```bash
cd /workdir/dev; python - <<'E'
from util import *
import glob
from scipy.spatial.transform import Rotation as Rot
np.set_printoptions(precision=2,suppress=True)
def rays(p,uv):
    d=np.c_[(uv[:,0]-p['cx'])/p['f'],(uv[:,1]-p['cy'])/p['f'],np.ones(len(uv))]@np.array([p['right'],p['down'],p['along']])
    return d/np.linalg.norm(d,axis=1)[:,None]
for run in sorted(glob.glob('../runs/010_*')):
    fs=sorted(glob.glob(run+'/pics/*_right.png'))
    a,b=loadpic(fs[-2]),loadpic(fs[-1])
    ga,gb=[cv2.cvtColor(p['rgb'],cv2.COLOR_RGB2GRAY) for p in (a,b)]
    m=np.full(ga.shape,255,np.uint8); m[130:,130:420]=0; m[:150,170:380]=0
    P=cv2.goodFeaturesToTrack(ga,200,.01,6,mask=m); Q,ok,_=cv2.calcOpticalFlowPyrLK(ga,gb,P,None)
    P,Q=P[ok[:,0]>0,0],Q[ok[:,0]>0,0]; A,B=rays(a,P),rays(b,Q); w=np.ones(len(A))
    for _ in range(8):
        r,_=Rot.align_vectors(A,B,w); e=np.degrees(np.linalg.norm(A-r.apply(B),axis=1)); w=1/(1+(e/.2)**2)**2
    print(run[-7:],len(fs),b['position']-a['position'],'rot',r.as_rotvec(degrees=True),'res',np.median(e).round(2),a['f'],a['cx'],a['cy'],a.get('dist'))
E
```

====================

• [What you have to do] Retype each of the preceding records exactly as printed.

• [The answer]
```bash
cd /workdir/dev; python - <<'E'
from util import *
import glob
from scipy.spatial.transform import Rotation as Rot
np.set_printoptions(precision=2,suppress=True)
def rays(p,uv):
    d=np.c_[(uv[:,0]-p['cx'])/p['f'],(uv[:,1]-p['cy'])/p['f'],np.ones(len(uv))]@np.array([p['right'],p['down'],p['along']])
    return d/np.linalg.norm(d,axis=1)[:,None]
for run in sorted(glob.glob('../runs/010_*')):
    fs=sorted(glob.glob(run+'/pics/*_right.png'))
    a,b=loadpic(fs[-2]),loadpic(fs[-1])
    ga,gb=[cv2.cvtColor(p['rgb'],cv2.COLOR_RGB2GRAY) for p in (a,b)]
    m=np.full(ga.shape,255,np.uint8); m[130:,130:420]=0; m[:150,170:380]=0
    P=cv2.goodFeaturesToTrack(ga,200,.01,6,mask=m); Q,ok,_=cv2.calcOpticalFlowPyrLK(ga,gb,P,None)
    P,Q=P[ok[:,0]>0,0],Q[ok[:,0]>0,0]; A,B=rays(a,P),rays(b,Q); w=np.ones(len(A))
    for _ in range(8):
        r,_=Rot.align_vectors(A,B,w); e=np.degrees(np.linalg.norm(A-r.apply(B),axis=1)); w=1/(1+(e/.2)**2)**2
    print(run[-7:],len(fs),b['position']-a['position'],'rot',r.as_rotvec(degrees=True),'res',np.median(e).round(2),a['f'],a['cx'],a['cy'],a.get('dist'))
E
```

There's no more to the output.